Third, big changes are very disruptive and threaten the status and possibly the livelihood of existing players. Let’s face it, the gas lighting industry just hasn’t been the same since Edison brought his electric light onto the market. What’s interesting is that the gas industry came out with a flurry of technological improvements of their own during the 1880’s in an attempt to meet the challenge. For example, one company developed a gas light based on hydrogen admired for its brilliant white glow. But gas lights just weren’t as convenient, the quality of light was poorer than electric, and they produced more heat in the summer. While gas lighting maintained a cost advantage over electric lights for many years, even that advantage was eventually lost.

The fourth lesson is that surprises almost always happen, and things don’t turn out the way you think they will. In Edison’s case, he championed a system based on direct current at low voltage. But this technology was constrained by the inability of DC to be stepped up to higher voltages, thus reducing line losses over distance. It wasn’t long before George Westinghouse’s system based on AC won out, over a big fight put up by Edison. While I believe that the networked system I envision in the Energy Web is roughly right, I don’t doubt that parts of it will turn out very different than currently envisioned.

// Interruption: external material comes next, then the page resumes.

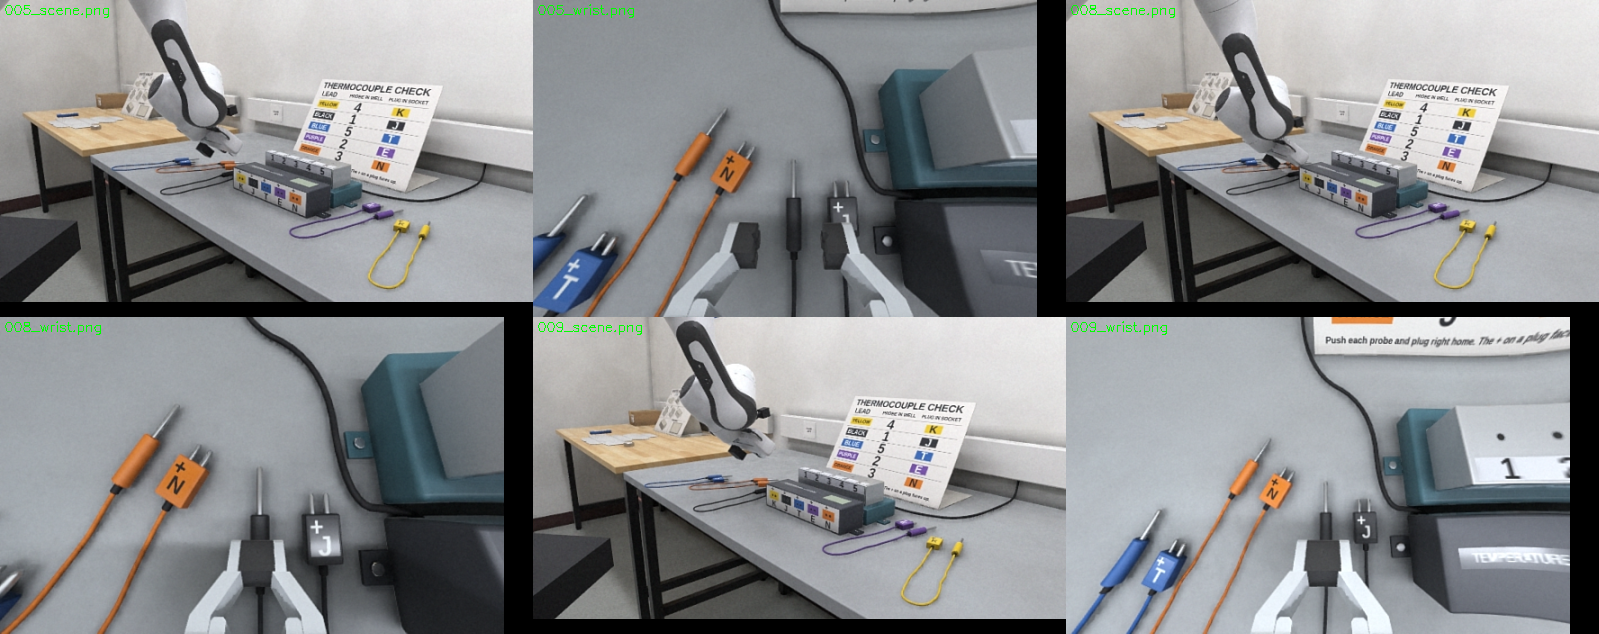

Finally, remember that none of Edison’s work in inventing the light bulb would have been possible without a prior invention of a technique to create a perfect vacuum inside a glass jar. What’s the equivalent parallel development that is going to allow the Energy Web to

unfold? In my opinion, it is digital telecommunications. The glue holding the Energy Web together is the ability of all the parts of the Web to instantaneously know what all the other parts are doing. Electricity is increasingly becoming known as a commodity, but it has one feature that is very different than all other commodities: it can’t be effectively stored. The need for electricity to be instantaneously generated at the exact moment it is consumed creates a great deal of price volatility. This figure (Figure 7) illustrates the hourly prices of the California PX market for the first 17 months of its existence, through August of this year. The prices ranged from free, where producers were literally giving the stuff away, to $191/MWh. In the Midwest this summer, prices topped $1000/MWh. This is clearly not your father’s utility industry anymore! This price volatility creates tremendous economic opportunity, and it’s that opportunity that will drive the creation of the Energy Web. However, none of this would be possible but for the development of digital telecommunications.

(Figure 8) Let me illustrate. On the left-hand side is a picture that we’re all familiar with. It’s a typical household electric meter, most of which was invented around the turn of the century. On the right-hand side is a picture of an example of the new generation of electric meter. It looks pretty much the same, but it’s digital. It contains an 8-channel recorder, able to track the consumption of eight different pieces of equipment or circuits in a building. It records both peak and energy consumption. Connected to a phone line, it can record every five minutes and download to a server upon demand. This type of information allows the consumer to both actively manage his energy consumption, and to participate effectively in the energy marketplace. For example, when the electricity price spikes, the customer can receive notice and either cut consumption or possibly fire up their own generation source and sell their power into the market.

The focus of media coverage about the electric utility industry has been on deregulation. While that is certainly an important development, I believe a more important and long-lasting development is the pace of technological change. These technologies are permitting the Energy Web to unfold. The lessons learned by Thomas Edison 120 years ago in developing the light bulb are equally applicable to the development of the Energy Web.